Low and behold, within a couple of weeks,

the patient returned back to baseline.

This is a good indication

that this is the actual treatment that's doing it and not just a placebo effect,

because for all this person knows,

they're still receiving treatment,

so it rules out things like placebo effect,

but also things like just self-recovery from depression.

Of course, this is maybe unethical,

because now you're withholding treatment for someone who really benefits from it.

What most often they do with these types of designs is not just an ABA design,

but an ABAB design.

If they find that a person does return back to baseline,

they again instill the treatment as soon as they start showing symptoms back to baseline.

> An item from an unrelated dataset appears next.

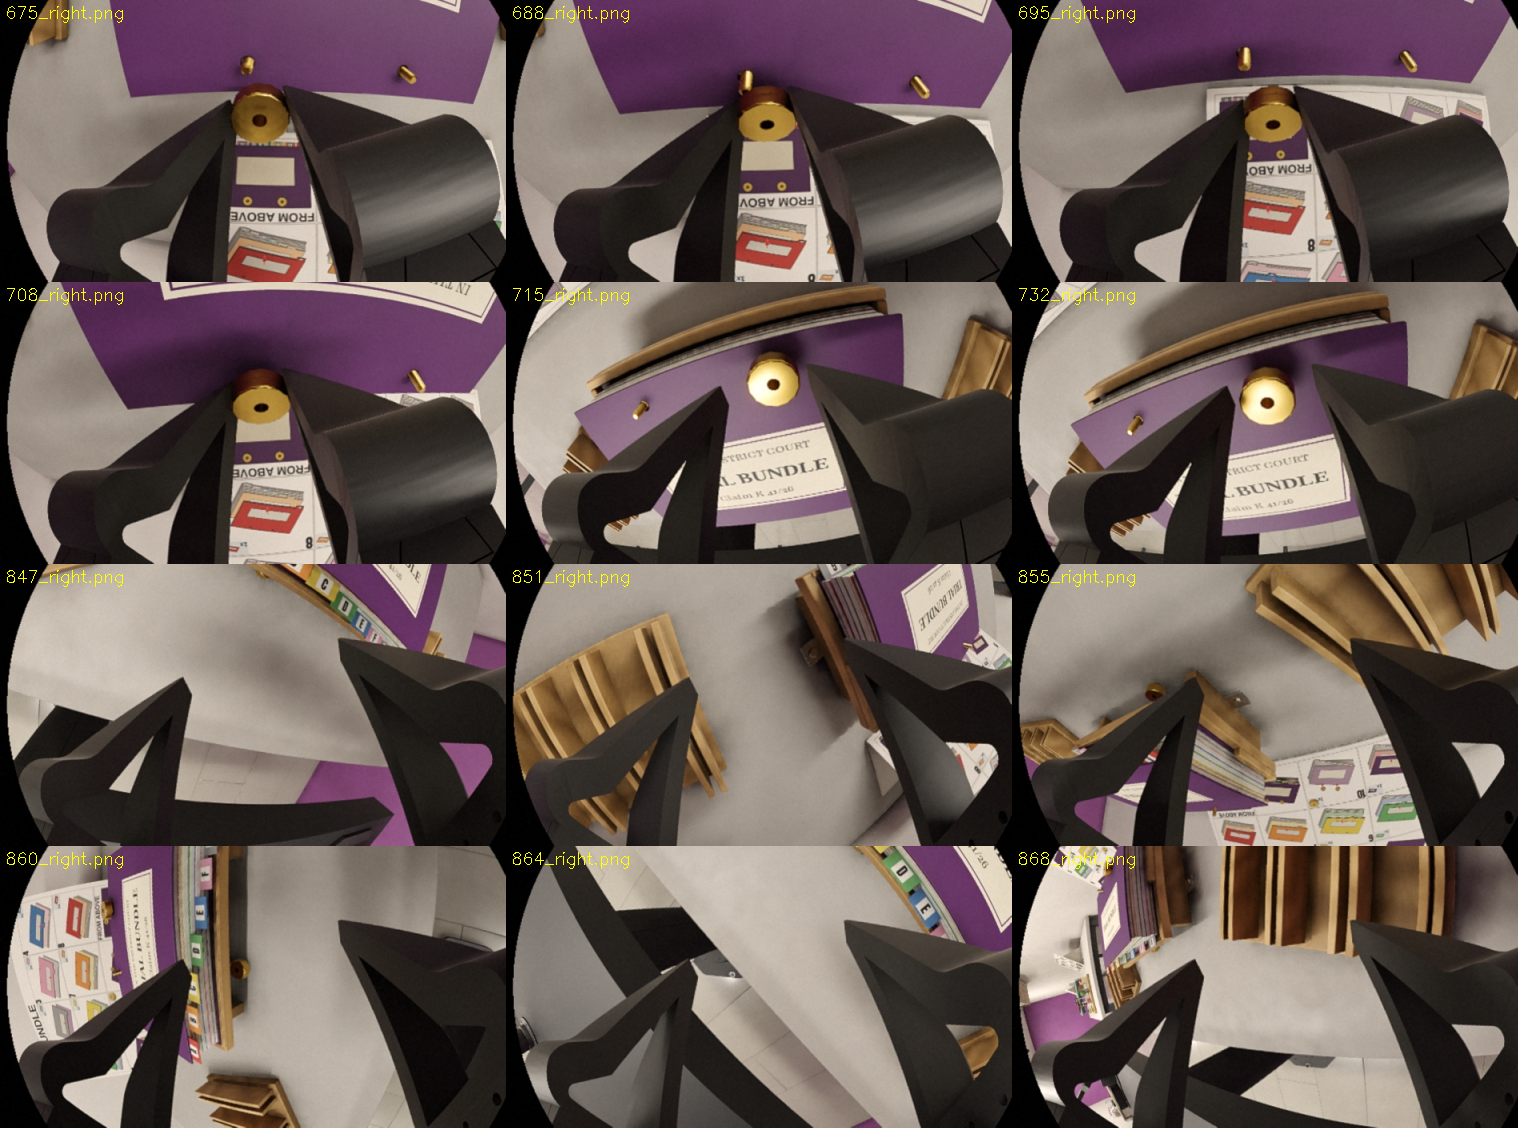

Hopefully, so that this individual doesn't

have to suffer for any prolonged amount of time.

In this case, again, they did this.

They restarted the deep brain stimulation,

again, without this person's knowledge,

and within even a shorter period of time,

a few days, he returned back to his treatment levels.

This is even better for the whole anti-placebo argument because,

again, this is without his knowledge.

It's being turned on and off.

This is a replication of the effect multiple times in the same individual.

Really good indication that it really is the deep brain stimulation and not something

else just random changes in the person

over time or placebo effect causing this difference.

[NOISE] Just some characteristics of the single-case design and

a good way to differentiate it from regular types of experiments.

For one, of course,

it examines people individually as opposed to a group,

so it's not going to talk about things like group averages.

It's going to be saying more like four out of six people, for instance,

in this case, did show significant improvement in their depression scores.

Most of them do employ this reversal of design so

either an ABA or an ABAB design.

Of course, what makes it a quasi-experiment is,

well, in this case, very clearly,

there was no control group.

Without a control group, you necessarily can't have

experimental control or randomization because those require multiple groups.

But even with multiple groups,

usually with a quasi-experiment,

you don't have any type of true control over

what patients are experiencing other than the independent variable or the treatment,

and there's no random assignment,

because usually, you're dealing with person factors like depression.

Most often these things are used to test the effectiveness of treatments.

They're very common in therapeutic designs,

especially involved with medications.